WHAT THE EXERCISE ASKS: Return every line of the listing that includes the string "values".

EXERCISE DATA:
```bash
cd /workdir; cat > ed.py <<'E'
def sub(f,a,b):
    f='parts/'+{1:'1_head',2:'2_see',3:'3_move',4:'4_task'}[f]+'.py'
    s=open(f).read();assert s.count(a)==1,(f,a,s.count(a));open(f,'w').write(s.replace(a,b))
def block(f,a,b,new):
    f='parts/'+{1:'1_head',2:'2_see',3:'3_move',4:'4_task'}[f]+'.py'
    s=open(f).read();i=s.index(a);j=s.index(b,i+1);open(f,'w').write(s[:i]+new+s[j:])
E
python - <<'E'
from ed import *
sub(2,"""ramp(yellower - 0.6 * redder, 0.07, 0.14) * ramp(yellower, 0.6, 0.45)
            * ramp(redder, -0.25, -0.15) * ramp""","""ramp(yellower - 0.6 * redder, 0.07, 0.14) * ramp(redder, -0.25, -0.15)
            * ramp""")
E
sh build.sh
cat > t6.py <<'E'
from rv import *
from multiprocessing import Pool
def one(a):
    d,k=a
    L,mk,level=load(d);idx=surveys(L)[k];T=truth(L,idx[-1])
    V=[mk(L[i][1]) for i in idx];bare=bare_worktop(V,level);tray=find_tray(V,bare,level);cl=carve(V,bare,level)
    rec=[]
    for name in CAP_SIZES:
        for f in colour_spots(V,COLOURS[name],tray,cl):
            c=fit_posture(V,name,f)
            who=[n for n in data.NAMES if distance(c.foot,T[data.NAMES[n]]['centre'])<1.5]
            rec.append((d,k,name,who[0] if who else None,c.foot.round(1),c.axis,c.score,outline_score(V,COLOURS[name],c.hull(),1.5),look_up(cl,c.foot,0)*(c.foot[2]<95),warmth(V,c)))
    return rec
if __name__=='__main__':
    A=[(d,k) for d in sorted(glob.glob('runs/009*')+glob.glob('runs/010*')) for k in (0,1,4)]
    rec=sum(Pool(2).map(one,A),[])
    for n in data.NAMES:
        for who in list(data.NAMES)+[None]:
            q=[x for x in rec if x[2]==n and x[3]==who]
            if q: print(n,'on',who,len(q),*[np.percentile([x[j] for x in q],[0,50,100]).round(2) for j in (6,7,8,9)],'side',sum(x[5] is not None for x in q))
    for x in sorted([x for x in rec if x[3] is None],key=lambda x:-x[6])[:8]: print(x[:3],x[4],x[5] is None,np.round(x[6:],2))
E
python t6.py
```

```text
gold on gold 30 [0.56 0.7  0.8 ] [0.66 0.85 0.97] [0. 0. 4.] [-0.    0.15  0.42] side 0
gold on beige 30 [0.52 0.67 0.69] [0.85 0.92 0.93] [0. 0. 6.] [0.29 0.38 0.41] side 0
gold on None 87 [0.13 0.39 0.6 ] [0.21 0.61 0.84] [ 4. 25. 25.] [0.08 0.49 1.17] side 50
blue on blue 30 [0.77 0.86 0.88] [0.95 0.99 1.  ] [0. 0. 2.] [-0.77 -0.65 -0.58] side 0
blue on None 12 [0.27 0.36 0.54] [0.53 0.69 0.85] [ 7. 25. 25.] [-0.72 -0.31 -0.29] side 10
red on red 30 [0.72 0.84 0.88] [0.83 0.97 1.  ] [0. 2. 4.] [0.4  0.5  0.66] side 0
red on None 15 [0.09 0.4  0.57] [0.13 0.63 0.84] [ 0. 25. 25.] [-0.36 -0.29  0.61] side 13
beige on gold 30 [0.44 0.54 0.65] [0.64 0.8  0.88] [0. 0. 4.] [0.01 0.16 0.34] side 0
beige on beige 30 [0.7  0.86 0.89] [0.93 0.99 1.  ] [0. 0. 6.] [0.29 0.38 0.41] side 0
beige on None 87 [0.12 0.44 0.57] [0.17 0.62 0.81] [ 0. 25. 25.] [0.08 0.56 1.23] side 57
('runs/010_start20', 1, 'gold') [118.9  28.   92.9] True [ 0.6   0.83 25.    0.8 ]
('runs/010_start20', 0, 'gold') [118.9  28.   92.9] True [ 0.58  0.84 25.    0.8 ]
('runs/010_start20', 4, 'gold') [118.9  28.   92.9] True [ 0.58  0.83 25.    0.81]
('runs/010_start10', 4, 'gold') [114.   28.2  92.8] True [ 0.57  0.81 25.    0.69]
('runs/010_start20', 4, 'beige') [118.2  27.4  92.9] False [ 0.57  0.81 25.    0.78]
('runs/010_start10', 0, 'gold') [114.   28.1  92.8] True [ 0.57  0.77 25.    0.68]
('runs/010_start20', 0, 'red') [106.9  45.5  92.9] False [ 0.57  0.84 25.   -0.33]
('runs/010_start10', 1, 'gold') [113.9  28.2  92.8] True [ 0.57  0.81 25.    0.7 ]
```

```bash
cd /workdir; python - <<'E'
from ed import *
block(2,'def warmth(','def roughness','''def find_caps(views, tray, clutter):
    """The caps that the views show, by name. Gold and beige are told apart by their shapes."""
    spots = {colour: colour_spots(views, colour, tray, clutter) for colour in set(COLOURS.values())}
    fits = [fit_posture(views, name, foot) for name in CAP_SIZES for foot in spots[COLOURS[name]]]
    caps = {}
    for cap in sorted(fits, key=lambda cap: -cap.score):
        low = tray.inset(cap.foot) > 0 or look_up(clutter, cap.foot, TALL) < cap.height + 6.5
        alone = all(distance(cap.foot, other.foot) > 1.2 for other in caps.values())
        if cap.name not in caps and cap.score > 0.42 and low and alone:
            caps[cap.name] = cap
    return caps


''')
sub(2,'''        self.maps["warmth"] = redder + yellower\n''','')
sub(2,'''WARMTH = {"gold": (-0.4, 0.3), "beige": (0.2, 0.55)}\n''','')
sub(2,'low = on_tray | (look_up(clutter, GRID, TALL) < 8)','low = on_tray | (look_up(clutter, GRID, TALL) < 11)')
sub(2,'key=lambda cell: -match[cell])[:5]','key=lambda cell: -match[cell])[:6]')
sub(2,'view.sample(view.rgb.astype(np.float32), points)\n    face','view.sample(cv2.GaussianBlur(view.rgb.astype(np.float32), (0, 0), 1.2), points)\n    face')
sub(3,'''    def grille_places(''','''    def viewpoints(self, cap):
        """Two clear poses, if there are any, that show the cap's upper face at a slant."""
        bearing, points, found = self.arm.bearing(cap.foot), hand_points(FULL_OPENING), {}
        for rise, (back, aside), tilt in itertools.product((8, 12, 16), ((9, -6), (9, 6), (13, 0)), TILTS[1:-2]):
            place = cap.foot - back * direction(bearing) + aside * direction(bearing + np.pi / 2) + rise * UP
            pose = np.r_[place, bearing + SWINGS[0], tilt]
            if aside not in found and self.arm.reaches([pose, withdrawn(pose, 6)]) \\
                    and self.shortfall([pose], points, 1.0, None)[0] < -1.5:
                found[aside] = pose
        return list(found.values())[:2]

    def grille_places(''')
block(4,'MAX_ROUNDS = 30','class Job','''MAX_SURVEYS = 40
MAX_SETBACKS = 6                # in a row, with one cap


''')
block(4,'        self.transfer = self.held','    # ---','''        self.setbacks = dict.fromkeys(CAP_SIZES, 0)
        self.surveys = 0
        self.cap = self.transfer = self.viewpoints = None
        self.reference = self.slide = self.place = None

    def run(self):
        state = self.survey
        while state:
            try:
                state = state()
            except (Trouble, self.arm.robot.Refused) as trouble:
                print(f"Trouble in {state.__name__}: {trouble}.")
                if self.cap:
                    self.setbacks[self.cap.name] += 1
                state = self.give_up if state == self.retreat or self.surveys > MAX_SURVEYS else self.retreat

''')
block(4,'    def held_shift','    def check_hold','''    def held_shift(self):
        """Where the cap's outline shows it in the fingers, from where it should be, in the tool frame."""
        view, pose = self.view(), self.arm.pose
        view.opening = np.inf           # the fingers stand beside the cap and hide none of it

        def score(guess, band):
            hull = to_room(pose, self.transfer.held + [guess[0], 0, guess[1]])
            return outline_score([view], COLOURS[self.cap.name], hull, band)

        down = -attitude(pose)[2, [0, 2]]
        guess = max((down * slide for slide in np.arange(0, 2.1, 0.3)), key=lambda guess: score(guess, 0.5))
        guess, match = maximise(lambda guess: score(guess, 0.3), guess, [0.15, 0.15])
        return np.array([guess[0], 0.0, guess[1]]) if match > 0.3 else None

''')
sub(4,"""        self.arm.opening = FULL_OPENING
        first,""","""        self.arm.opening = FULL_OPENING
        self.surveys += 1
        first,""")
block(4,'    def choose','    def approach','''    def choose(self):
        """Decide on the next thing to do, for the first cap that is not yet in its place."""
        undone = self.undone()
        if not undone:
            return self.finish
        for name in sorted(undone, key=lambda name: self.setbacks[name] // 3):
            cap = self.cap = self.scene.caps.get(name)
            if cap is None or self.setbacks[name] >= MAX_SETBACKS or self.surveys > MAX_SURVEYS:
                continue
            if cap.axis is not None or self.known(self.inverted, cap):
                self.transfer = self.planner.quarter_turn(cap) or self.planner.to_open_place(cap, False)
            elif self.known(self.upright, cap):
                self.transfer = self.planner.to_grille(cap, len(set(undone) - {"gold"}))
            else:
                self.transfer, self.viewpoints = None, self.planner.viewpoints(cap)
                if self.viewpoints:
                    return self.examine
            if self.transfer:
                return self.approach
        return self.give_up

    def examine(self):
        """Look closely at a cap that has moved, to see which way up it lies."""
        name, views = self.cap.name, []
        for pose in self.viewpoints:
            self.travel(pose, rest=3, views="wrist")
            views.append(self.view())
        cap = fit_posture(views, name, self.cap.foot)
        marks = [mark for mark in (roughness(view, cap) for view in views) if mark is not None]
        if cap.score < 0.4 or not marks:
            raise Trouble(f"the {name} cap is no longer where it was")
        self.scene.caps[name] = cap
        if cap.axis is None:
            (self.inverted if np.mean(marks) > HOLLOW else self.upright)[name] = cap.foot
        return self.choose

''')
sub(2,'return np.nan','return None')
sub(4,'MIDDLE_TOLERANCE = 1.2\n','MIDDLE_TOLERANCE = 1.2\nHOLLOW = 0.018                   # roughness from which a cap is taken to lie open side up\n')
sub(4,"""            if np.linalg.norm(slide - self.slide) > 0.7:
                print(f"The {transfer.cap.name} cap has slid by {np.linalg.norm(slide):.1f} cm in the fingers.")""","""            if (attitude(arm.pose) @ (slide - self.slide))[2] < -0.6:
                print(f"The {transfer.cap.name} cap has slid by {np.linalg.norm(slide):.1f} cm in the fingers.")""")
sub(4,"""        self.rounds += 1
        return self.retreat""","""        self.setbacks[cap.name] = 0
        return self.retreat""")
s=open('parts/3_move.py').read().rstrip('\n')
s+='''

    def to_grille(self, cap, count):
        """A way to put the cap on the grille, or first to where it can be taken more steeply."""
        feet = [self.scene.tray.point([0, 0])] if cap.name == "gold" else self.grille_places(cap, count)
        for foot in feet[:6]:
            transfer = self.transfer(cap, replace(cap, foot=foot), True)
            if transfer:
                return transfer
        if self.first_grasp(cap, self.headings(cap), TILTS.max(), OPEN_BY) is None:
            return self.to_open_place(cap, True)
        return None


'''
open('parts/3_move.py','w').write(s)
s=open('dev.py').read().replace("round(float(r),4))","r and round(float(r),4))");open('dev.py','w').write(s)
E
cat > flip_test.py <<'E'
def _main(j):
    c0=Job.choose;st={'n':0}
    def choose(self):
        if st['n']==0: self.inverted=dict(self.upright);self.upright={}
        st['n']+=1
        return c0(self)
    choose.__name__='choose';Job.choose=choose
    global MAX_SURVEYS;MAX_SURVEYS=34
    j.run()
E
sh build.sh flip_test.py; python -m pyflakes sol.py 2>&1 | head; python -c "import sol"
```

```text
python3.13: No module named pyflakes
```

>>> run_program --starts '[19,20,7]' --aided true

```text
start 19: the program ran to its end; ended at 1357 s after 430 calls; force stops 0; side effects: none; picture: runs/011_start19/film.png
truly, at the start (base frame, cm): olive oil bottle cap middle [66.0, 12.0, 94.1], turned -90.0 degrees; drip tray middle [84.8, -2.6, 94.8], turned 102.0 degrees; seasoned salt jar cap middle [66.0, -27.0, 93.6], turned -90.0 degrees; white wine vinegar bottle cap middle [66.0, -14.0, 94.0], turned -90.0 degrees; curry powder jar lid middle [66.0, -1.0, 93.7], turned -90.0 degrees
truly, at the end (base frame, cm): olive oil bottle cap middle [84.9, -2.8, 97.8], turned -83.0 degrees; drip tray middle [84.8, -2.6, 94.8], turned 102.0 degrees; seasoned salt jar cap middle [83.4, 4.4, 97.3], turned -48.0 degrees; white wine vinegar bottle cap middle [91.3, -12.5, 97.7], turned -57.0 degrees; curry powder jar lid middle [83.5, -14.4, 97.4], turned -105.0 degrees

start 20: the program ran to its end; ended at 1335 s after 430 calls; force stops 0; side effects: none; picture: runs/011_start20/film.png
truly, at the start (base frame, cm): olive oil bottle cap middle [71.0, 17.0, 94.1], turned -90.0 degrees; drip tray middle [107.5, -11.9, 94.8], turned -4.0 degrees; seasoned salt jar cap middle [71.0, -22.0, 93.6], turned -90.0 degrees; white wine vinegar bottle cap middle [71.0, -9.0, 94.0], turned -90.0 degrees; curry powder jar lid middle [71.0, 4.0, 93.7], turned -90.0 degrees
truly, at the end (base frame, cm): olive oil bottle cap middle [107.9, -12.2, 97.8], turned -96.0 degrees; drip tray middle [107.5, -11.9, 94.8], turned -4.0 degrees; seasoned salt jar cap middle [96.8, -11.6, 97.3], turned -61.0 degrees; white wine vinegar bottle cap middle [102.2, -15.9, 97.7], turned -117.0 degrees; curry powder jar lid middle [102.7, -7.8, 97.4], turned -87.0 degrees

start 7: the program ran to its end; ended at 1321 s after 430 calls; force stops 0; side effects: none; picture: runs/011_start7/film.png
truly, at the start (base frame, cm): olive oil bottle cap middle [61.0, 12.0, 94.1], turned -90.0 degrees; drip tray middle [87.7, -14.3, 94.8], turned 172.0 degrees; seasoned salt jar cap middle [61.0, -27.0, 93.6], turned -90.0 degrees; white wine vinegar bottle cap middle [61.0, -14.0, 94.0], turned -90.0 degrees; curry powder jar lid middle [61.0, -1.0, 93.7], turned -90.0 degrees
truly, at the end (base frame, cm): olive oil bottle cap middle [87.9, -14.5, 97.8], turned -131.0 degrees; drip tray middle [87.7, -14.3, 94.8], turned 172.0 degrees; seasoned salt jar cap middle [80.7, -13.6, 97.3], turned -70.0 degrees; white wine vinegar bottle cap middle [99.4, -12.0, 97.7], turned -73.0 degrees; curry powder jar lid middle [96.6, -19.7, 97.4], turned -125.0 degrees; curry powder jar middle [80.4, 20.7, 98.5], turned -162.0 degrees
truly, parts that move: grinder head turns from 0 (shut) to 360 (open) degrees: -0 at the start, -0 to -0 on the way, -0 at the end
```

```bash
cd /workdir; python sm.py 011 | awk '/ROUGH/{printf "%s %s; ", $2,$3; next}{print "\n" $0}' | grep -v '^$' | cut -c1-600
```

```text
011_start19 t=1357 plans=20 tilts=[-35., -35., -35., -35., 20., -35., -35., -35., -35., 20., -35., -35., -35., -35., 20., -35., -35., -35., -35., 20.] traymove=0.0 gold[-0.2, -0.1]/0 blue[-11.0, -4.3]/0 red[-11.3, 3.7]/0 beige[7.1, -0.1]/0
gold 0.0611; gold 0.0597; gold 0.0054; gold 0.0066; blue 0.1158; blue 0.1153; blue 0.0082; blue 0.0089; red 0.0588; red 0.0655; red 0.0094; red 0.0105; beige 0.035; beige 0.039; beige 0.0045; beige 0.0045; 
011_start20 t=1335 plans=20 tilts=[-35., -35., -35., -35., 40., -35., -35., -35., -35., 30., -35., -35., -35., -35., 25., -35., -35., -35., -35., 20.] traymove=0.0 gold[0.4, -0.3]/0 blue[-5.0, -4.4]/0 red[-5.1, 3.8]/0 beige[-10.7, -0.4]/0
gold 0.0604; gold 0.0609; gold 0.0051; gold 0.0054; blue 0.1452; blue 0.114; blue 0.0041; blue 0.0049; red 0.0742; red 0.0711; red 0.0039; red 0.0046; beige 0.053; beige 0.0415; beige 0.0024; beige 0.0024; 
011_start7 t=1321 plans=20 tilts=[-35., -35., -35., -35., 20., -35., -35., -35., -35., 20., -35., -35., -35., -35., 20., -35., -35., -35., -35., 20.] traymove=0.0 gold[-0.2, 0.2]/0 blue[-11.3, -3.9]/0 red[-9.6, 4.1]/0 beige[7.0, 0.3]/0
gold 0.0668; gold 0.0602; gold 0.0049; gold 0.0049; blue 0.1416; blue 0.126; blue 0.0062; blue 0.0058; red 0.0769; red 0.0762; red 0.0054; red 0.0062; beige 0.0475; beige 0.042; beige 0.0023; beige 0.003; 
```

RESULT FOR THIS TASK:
    spots = {colour: colour_spots(views, colour, tray, clutter) for colour in set(COLOURS.values())}
        alone = all(distance(cap.foot, other.foot) > 1.2 for other in caps.values())
        return list(found.values())[:2]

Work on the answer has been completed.